Despite brands’ plans to depend less on malls, their new off-mall concepts still only represent a small fraction of the total number of stores they operate, including those in malls. Market by Macy’s and Bloomies only account for 10 out of Macy’s portfolio of 722 locations. Express plans to have 11 Edit stores compared to the 566 total stores it operated across its portfolio as of October.
“Retailers who are going off-mall, a lot of them are doing it in the right way. They’re starting small before they scale,” AlixPartners’ Madden said. “They’re seeing what works and what doesn’t, and they’re refining the model before they go any bigger.”
“If new locations continue to outperform, we will look to incrementally accelerate off-mall openings beginning in 2024,” CEO Jeff Gennette said during the fourth quarter earnings call. “We are currently evaluating the right number and mix of on- and off-mall locations.”
Malls strike back
One of the biggest mall owners, Simon Property Group has seen its occupancy rate rise to 94.9% compared to 93.4% the previous year, according to its fourth quarter report. Its results indicate how malls can still attract tenants in this operating environment. The company scheduled fall 2022 store openings for luxury brands like Amiri, Givenchy and Alexander McQueen.
David Simon, CEO of Simon Property Group, said during its third quarter earning call that he hopes to “put an end to the so-called negative mall narrative.” However, its newly acquired 50% stake in mixed-use developer Jamestown suggests that it might be rethinking what shopping centers should look like.
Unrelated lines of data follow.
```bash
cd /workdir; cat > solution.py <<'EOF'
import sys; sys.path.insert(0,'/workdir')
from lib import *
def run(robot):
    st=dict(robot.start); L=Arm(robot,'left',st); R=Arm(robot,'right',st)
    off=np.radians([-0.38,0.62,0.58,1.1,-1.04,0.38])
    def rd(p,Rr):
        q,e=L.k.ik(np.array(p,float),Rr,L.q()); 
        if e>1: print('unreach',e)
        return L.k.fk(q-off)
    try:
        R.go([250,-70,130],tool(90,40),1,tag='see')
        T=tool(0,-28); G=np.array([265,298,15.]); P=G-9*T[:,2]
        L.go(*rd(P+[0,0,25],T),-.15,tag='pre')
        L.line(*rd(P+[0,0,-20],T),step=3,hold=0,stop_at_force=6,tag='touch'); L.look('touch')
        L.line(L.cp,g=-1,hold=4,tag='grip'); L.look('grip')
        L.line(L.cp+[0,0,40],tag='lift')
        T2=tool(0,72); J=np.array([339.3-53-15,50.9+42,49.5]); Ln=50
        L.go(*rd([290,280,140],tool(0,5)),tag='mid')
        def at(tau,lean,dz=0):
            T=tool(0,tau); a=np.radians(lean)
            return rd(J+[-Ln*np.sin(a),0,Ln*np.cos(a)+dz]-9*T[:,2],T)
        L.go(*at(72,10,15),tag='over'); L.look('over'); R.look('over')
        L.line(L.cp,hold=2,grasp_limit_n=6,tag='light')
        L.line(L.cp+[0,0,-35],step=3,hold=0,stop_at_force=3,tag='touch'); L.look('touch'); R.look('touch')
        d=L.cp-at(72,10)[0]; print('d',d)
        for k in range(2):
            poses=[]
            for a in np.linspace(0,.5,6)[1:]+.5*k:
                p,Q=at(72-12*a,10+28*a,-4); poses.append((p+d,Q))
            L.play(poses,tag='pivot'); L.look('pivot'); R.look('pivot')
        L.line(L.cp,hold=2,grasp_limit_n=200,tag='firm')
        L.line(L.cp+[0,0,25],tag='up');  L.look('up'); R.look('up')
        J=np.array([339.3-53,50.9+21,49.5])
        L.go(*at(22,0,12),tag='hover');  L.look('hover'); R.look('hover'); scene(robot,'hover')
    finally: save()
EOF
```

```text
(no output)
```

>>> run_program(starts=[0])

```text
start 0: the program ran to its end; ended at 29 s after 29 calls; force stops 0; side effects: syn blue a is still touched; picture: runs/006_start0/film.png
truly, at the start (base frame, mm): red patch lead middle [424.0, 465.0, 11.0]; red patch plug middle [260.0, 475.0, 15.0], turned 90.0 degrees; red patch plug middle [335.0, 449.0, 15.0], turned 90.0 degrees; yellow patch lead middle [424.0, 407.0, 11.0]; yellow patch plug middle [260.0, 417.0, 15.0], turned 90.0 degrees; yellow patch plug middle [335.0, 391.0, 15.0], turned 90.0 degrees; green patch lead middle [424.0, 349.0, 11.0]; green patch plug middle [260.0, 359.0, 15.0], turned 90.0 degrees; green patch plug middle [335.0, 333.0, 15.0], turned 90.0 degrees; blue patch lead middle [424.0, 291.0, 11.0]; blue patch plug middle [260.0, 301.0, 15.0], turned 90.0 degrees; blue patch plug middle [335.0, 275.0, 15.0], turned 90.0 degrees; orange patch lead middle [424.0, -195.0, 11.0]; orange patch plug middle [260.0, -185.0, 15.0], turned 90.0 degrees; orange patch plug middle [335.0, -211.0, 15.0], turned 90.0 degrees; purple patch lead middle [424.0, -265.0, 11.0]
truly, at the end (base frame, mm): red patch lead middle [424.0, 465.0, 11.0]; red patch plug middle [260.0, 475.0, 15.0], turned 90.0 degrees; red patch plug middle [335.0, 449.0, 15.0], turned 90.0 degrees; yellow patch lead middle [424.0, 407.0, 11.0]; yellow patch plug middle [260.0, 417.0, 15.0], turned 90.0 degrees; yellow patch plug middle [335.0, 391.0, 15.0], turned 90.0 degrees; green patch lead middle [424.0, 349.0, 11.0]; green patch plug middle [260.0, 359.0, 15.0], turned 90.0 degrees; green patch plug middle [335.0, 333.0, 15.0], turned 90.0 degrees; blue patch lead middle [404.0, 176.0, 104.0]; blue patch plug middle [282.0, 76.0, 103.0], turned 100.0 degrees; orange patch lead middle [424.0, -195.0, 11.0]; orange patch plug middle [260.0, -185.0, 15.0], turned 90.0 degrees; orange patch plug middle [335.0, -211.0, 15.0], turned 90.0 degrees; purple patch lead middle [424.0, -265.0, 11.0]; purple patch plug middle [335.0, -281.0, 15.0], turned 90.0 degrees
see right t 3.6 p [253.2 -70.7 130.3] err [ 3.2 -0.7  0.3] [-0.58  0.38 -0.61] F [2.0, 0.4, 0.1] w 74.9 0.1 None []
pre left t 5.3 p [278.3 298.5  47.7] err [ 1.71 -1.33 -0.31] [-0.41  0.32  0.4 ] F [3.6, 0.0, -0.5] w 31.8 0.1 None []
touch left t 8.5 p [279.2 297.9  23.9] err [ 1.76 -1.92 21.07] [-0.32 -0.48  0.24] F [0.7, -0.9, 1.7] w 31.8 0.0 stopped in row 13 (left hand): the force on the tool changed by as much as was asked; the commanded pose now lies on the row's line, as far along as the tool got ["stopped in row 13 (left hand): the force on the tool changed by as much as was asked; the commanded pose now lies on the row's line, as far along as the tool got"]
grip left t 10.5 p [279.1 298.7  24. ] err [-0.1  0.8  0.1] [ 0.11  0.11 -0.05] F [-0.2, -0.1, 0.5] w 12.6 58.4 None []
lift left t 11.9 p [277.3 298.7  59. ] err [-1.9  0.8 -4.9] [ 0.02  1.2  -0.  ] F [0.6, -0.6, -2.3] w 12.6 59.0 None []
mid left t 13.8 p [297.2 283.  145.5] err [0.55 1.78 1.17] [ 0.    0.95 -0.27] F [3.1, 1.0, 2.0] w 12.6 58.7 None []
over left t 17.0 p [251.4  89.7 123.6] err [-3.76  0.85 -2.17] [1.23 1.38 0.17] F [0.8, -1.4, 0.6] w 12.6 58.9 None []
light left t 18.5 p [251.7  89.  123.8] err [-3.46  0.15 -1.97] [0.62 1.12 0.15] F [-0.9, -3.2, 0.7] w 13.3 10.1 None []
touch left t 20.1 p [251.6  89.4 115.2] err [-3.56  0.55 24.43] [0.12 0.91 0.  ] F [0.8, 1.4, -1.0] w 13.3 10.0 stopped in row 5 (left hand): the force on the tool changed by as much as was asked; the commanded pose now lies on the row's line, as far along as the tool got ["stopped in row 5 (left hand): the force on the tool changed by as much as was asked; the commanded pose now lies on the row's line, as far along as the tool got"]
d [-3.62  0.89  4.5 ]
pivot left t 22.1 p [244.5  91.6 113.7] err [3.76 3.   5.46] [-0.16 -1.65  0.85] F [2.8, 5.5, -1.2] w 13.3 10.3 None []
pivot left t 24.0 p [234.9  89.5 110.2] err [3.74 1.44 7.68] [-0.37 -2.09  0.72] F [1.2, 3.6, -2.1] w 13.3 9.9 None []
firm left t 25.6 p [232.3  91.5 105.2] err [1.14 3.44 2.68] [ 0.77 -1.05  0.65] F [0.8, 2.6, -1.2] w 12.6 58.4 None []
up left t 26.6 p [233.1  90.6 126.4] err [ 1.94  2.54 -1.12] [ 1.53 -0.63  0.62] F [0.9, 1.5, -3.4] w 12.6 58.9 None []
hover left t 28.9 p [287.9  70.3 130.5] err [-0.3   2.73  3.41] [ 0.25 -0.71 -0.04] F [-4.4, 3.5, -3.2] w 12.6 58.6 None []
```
Jamestown typically invests in mixed-use as well as commercial real estate developments.
Natalie Kotlyar, national practice leader of BDO’s Retail & Consumer Products industry group, said the concept of a mall is changing. Some malls are looking at grocery stores, entertainment spaces and offices to take over as anchor tenants. Other malls have rebranded themselves as lifestyle centers that look more like urban promenades than traditional enclosed malls.
“We’re seeing malls become almost part of a community,” Kotlyar said. “It really is taking the concept of the mall to a whole different level and making it part of [customers’] everyday outing.”